Second, HUD wants to shift federal homelessness funds away from permanent supportive housing and toward temporary shelter. Each locale applying for those funds would be able to spend no more than 30 percent on permanent housing, down from the current 87 percent.
It would make sense to invest in more permanent options that actually reduce homelessness.
National Alliance to end homelessness chief equity officer Mary Kenion
Announcing the shift in November, HUD Secretary Scott Turner said it’s meant to get people off the streets faster and reduce the “never-ending government dependency” on federally subsidized housing.

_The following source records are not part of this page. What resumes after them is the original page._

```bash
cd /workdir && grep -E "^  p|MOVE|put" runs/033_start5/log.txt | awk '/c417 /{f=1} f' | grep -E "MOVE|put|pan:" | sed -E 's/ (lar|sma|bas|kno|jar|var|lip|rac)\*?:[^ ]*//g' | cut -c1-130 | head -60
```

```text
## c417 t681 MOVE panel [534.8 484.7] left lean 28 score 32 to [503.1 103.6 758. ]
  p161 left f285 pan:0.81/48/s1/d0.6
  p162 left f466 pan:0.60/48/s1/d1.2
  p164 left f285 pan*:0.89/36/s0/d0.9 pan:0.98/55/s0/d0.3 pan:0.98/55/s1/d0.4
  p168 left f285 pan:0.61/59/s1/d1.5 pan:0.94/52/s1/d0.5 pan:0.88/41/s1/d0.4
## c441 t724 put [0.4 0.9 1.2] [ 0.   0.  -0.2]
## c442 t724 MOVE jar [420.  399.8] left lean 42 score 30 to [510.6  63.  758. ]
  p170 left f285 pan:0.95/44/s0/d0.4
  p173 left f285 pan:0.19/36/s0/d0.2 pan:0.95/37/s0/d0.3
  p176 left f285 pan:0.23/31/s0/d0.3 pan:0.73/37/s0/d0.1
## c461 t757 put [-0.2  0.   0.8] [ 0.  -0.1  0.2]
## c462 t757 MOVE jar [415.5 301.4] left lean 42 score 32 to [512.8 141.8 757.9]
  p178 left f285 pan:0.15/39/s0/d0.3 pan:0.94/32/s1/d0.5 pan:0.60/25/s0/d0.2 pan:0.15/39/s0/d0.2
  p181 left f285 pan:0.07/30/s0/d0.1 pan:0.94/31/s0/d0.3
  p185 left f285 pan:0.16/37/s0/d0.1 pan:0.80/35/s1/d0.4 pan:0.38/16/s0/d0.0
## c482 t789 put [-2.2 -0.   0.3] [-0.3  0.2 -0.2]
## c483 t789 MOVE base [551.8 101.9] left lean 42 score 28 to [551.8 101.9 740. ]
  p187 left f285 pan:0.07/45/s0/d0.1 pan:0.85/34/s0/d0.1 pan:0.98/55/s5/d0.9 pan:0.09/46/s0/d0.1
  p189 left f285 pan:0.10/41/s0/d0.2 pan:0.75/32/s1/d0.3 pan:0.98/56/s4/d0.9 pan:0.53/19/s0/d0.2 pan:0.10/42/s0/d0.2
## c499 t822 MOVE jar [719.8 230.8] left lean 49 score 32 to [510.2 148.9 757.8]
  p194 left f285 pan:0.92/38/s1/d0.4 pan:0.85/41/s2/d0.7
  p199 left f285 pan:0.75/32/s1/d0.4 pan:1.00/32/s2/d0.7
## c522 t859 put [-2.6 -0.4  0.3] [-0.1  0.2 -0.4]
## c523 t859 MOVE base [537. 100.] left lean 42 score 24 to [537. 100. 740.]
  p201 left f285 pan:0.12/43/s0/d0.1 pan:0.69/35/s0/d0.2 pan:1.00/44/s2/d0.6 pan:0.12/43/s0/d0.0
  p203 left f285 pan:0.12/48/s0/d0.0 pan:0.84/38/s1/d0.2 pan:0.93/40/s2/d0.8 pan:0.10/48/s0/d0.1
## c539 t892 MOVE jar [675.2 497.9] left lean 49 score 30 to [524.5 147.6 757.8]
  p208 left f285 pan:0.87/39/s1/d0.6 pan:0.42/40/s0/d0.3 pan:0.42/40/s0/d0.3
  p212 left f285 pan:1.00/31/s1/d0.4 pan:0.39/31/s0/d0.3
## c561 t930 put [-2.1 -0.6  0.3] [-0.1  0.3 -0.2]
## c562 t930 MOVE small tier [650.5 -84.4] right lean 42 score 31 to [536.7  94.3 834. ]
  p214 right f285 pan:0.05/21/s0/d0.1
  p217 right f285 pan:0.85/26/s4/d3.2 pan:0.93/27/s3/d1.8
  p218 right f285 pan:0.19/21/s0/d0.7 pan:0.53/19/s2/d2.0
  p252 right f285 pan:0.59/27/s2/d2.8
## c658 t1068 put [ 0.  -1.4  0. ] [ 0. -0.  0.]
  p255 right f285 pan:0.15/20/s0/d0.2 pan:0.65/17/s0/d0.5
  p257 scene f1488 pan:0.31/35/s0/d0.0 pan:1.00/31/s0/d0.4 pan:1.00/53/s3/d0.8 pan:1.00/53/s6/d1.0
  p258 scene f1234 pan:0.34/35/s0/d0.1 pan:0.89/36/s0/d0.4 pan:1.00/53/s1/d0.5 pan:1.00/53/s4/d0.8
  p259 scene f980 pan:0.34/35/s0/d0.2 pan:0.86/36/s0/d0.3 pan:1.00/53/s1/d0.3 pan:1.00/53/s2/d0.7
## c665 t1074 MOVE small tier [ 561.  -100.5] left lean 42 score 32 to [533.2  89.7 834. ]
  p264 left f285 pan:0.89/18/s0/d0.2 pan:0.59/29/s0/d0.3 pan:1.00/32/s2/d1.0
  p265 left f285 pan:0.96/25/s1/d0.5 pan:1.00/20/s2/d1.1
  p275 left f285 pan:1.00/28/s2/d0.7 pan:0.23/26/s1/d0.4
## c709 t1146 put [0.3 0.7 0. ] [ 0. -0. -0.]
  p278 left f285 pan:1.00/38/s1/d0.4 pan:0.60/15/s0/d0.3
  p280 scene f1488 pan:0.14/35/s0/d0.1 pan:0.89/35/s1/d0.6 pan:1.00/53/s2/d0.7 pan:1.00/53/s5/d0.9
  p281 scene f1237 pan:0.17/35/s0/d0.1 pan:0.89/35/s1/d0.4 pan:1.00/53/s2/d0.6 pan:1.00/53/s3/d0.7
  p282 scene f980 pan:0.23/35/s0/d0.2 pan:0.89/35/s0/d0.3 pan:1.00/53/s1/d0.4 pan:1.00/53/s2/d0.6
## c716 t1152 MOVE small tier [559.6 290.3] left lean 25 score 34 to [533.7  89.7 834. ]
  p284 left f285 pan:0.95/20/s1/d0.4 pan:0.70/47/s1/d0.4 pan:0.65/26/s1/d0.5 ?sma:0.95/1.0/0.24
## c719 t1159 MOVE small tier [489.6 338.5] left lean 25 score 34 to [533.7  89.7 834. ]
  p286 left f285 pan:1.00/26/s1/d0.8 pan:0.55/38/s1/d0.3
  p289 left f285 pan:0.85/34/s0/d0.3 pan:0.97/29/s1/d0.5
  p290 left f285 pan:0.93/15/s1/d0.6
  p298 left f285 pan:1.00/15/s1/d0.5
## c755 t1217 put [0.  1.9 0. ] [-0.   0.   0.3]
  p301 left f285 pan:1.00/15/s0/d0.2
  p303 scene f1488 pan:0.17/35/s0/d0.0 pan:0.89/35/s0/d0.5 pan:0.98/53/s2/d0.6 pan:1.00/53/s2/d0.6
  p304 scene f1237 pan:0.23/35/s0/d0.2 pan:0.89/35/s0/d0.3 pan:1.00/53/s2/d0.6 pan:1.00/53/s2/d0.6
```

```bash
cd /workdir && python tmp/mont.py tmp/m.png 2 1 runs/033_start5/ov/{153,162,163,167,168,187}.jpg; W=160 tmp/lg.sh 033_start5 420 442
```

California sued, calling the cuts callous and cruel. Soon after, several counties including San Francisco joined the National Alliance to End Homelessness to file another lawsuit. SF stands to lose more than 2,000 supportive housing and rapid rehousing beds — about 14 percent of its inventory — and $34 million, according to the National Alliance.
While shelter and other short-term solutions are “critical in any homeless response system,” National Alliance chief equity officer Mary Kenion says, “it would make sense to invest in more permanent options that actually reduce homelessness.”
After HUD sent confusing signals about the shift, a federal judge temporarily blocked the rule a week before Christmas.
Meanwhile, with the help of local advocates, Maria Zavala and her family found a home two months ago — with an odd twist. While on the coordinated entry wait list, she also signed up for the affordable housing lottery run by the Mayor’s Office of Housing and Community Development (MOHCD). Offers from each system came through around the same time; the MOHCD apartment was a better deal.
Zavala said their Bayview apartment is a perfect fit, but she’s concerned about others dealing with coordinated entry. “There are many more families in this situation,” she said. “The system needs to be more empathetic, more transparent, and it needs to take into account people’s real needs.”